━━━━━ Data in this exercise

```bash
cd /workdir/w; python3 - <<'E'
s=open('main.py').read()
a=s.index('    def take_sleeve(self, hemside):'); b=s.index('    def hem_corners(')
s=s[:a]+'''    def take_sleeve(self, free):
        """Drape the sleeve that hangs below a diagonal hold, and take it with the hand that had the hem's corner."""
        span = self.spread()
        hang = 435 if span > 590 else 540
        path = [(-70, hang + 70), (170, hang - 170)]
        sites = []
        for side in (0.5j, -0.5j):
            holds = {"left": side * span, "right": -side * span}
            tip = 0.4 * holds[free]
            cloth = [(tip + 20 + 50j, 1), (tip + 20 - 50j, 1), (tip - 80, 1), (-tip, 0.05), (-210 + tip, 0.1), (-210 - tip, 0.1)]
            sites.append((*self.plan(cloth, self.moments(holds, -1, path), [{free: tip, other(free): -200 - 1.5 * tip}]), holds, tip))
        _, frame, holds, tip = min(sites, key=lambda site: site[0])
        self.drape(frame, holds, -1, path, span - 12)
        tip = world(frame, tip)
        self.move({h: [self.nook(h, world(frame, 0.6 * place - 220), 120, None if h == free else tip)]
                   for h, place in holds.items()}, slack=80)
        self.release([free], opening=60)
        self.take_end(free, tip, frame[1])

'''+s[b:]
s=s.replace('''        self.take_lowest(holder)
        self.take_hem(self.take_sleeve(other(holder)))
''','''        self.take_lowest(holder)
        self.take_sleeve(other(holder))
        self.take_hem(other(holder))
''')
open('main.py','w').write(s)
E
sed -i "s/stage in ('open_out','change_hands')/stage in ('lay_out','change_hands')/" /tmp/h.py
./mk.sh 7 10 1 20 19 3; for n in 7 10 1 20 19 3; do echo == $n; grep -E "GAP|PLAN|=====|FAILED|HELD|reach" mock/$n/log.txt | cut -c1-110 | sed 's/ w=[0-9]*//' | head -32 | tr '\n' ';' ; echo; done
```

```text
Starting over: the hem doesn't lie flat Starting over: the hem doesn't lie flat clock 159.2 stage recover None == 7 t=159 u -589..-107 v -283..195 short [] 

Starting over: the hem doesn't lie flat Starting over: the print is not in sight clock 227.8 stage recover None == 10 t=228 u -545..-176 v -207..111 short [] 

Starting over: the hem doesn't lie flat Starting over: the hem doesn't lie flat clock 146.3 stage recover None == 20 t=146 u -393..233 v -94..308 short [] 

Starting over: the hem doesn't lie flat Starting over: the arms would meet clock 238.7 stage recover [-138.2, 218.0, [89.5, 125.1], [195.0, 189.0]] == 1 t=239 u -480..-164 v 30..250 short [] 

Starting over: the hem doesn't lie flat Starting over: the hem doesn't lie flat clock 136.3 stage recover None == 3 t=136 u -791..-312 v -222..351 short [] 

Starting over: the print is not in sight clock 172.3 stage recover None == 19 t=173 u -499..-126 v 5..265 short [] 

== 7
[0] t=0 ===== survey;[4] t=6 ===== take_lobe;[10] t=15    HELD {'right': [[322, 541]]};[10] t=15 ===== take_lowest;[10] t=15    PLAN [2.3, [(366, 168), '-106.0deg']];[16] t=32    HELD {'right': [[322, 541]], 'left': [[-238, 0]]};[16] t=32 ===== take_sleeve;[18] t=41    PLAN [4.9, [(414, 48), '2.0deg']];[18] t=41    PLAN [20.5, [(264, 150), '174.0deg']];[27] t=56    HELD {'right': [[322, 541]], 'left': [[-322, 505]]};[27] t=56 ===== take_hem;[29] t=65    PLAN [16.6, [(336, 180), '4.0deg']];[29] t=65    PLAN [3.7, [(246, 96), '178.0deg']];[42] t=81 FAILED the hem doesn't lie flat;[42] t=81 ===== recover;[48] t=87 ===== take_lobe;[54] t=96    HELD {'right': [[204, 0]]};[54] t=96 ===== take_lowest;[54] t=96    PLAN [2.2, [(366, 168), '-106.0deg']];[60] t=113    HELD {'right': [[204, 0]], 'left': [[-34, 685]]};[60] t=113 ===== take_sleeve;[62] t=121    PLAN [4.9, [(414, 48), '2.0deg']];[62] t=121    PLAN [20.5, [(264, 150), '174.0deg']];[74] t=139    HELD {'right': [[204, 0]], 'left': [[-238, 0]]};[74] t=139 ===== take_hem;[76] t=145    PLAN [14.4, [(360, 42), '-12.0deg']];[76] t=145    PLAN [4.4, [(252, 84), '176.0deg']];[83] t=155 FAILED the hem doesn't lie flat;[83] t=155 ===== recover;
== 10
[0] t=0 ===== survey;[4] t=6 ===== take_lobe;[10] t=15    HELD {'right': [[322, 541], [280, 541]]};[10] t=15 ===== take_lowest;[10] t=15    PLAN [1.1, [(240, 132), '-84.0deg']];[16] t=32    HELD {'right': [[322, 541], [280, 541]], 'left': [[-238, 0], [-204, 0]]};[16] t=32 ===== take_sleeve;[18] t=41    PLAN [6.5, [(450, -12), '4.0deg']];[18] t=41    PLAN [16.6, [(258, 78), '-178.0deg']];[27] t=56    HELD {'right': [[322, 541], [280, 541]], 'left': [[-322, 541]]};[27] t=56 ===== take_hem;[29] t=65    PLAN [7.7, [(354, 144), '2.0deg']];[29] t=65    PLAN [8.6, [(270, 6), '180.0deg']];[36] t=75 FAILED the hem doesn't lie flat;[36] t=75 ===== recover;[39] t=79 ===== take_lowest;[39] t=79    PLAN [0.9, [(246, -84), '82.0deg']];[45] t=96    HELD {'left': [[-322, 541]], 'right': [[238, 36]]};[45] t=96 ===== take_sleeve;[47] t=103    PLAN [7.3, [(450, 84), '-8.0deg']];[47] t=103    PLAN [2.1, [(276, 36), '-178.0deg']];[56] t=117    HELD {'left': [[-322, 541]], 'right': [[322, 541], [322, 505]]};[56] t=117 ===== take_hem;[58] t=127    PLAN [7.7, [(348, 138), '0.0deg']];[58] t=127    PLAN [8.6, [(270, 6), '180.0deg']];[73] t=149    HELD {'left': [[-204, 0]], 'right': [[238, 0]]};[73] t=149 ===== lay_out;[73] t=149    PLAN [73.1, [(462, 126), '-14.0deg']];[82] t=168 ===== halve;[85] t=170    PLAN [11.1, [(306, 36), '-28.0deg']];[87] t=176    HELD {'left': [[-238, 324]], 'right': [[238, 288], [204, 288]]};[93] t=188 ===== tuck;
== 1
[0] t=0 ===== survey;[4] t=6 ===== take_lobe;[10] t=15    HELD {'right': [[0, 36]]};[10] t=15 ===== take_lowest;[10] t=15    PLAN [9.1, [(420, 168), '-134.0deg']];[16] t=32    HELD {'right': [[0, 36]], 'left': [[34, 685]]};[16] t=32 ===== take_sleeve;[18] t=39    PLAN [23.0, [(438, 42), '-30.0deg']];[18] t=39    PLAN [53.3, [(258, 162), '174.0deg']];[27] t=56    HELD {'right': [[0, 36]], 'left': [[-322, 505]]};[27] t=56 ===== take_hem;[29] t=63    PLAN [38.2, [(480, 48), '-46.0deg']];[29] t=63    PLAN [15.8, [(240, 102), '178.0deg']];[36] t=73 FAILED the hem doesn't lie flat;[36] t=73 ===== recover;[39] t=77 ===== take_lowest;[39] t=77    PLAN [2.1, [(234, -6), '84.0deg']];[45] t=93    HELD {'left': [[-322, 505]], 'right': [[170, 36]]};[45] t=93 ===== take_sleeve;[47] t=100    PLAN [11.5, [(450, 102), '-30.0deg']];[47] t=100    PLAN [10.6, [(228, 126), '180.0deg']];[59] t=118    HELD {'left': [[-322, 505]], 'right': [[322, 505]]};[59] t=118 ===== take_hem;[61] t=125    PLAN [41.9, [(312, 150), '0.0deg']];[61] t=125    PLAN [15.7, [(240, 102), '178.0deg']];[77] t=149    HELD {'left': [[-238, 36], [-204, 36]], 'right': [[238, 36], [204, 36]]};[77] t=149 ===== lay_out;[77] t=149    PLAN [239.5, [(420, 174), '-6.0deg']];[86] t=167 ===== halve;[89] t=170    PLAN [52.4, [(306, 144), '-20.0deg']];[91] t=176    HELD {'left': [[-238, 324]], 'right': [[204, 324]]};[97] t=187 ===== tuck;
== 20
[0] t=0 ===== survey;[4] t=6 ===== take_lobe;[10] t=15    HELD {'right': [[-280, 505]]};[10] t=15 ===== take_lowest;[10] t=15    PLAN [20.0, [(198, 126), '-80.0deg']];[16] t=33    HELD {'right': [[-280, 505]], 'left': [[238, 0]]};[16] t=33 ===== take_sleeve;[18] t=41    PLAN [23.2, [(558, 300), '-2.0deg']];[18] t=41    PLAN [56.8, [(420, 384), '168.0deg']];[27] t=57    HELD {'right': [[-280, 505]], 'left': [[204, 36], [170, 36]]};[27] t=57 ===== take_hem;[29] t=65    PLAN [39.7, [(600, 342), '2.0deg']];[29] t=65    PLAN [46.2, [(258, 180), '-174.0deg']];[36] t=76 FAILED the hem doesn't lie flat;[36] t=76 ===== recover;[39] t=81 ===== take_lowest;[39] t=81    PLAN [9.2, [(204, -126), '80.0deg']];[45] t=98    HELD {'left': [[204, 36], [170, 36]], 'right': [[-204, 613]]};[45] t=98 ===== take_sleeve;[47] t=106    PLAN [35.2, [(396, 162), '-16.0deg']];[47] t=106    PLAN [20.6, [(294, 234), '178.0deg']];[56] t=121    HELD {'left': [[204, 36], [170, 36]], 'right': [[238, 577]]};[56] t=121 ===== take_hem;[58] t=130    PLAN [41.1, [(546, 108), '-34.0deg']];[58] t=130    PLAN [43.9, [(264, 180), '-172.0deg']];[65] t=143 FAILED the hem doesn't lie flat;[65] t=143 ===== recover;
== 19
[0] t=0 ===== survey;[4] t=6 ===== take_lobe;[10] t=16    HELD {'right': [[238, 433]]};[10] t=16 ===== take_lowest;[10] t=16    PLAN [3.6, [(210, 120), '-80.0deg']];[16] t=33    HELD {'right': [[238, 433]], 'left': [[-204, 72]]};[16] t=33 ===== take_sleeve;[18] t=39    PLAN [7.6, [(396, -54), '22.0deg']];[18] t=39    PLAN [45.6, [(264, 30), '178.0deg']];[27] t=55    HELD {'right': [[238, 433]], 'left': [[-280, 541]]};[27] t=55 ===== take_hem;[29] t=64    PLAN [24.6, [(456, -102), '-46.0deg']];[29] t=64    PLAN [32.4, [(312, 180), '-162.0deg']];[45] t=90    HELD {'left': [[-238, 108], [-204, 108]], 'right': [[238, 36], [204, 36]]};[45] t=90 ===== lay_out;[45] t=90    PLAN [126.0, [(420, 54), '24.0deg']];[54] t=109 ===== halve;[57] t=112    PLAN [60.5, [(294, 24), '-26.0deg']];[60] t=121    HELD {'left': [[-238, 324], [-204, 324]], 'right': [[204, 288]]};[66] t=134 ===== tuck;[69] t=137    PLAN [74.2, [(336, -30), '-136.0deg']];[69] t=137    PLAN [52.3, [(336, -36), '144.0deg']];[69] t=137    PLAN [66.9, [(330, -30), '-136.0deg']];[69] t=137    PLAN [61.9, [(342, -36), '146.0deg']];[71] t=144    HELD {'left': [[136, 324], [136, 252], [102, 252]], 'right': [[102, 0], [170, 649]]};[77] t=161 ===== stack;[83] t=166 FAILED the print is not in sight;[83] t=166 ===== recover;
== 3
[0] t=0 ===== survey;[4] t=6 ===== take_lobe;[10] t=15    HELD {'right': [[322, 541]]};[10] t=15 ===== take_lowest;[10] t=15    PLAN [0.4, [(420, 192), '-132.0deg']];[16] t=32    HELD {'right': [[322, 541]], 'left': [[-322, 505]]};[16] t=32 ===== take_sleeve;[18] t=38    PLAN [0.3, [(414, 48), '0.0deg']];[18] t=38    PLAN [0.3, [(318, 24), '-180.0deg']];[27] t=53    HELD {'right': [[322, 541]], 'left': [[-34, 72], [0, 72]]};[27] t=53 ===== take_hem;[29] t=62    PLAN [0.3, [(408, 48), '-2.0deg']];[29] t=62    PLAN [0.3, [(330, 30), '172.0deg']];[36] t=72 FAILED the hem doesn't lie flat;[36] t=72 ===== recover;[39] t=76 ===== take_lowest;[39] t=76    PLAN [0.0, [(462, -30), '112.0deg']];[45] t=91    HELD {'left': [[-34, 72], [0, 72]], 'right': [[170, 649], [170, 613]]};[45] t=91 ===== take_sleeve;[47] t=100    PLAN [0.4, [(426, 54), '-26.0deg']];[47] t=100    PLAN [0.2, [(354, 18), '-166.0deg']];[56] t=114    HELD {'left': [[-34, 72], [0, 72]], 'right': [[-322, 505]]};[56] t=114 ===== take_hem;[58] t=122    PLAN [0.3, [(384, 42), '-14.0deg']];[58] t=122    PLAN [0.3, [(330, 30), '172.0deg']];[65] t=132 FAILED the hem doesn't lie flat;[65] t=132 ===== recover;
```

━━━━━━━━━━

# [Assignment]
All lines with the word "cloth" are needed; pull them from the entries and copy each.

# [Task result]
            cloth = [(tip + 20 + 50j, 1), (tip + 20 - 50j, 1), (tip - 80, 1), (-tip, 0.05), (-210 + tip, 0.1), (-210 - tip, 0.1)]
            sites.append((*self.plan(cloth, self.moments(holds, -1, path), [{free: tip, other(free): -200 - 1.5 * tip}]), holds, tip))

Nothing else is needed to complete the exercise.